Summary (numbers in parentheses are derived from other measurements) :
distance | design | Zemax | JCB 4/02 | JH/DS 5/02 | JCB 6/02 | JH 6/02 |
primary-secondary | 62.648 | 62.66 | 63.14 | 62.5+,62.68 | 62.48 | 62.55 |
secondary-tertiary | 49 | 48.66 | 48.31 | 47.56 | 47.71 | 47.875 |
primary-tertiary | (13.648) | (14) | (14.83) | (15.12) | 14.87 | 14.64 |
tertiary-rotator mount | 31.25 | (31.622) | (31.627) | (31.622) | ||
rotator mount-filter mount | 10.75 | 10.563(design) | 10.563 | 10.563 | ||
tertiary-filter mount | (42) | 42.185 | 42.19 | 42.185 | ||
CCD mounting plate thickness | 0.375 | .375 | .375 | |||
front of camera to CCD | 1.161 | 1.109 | 1.109 | |||
tertiary-focal plane | 41.648 | 41.93 | (43.54) | (43.72) | (43.67) | (43.67) |
(secondary-focal plane) | 90.648 | 90.59 | (91.84) | (91.28) | (91.38) | (91.545) |
Adopt as-built:
primary-tertiary | 14.8 |
tertiary-secondary | 47.875 |
tertiary-filter mount | 42.185 |
mounting plate | .375 |
camera surface-CCD | 1.11 |
In measured configuration, secondary has range to move approximately 0.125 inch away from primary, and 1 inch towards primary. Primary support could be modified to move primary towards secondary (e.g. increase pad thickness), but not necessarily further away.

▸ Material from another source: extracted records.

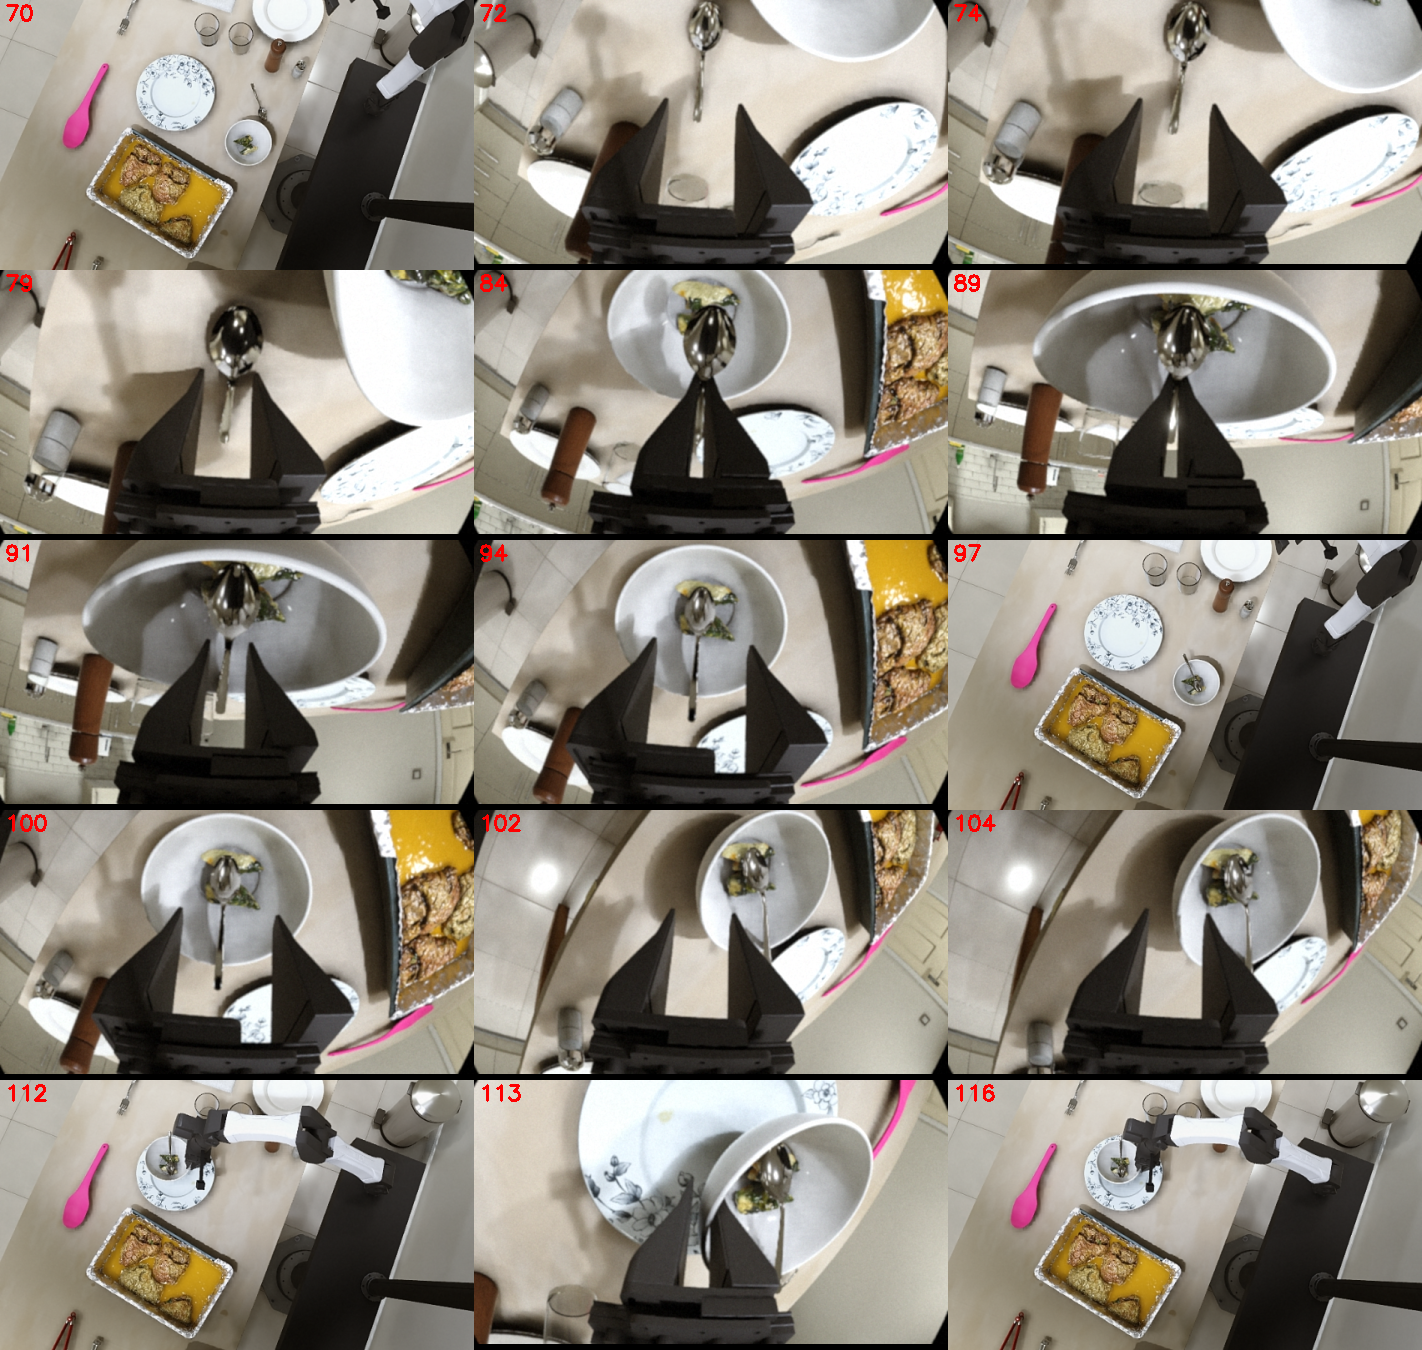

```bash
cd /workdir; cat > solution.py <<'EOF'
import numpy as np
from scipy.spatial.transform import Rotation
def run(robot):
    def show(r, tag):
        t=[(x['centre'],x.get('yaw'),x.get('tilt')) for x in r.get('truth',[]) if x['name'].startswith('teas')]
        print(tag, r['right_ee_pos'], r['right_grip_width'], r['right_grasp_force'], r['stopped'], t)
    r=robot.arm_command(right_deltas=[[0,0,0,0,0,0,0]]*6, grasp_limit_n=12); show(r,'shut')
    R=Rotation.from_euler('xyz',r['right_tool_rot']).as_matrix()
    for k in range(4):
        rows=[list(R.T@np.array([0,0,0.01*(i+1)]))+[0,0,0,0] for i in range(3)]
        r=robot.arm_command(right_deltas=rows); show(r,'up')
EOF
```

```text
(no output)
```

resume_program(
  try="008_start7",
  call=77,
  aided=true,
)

For new design, modify distances conservatively given freedom to adjust primary towards secondary, secondary towards tertiary, and CCD away from tertiary:
primary-tertiary | 14.6 |
tertiary-secondary | 47.5 |
tertiary-filter mount | 42.2 |
mounting plate | .375 |
camera surface-CCD | 1.11 |
In early May 2004, we pulled the primary and removed the plastic sleeve. The sleeve was smoothed at the Sunspot machine lab, so the tolerances are now even greater than before. In addition, the sleeve was unable to go all the way to the bottom of the stovepipe because of the weld there, so the inner bottom part of the sleeve was ground away to allow the sleeve to go to the bottom, and hopefully, not get pushed around by thermal expansion at the weld.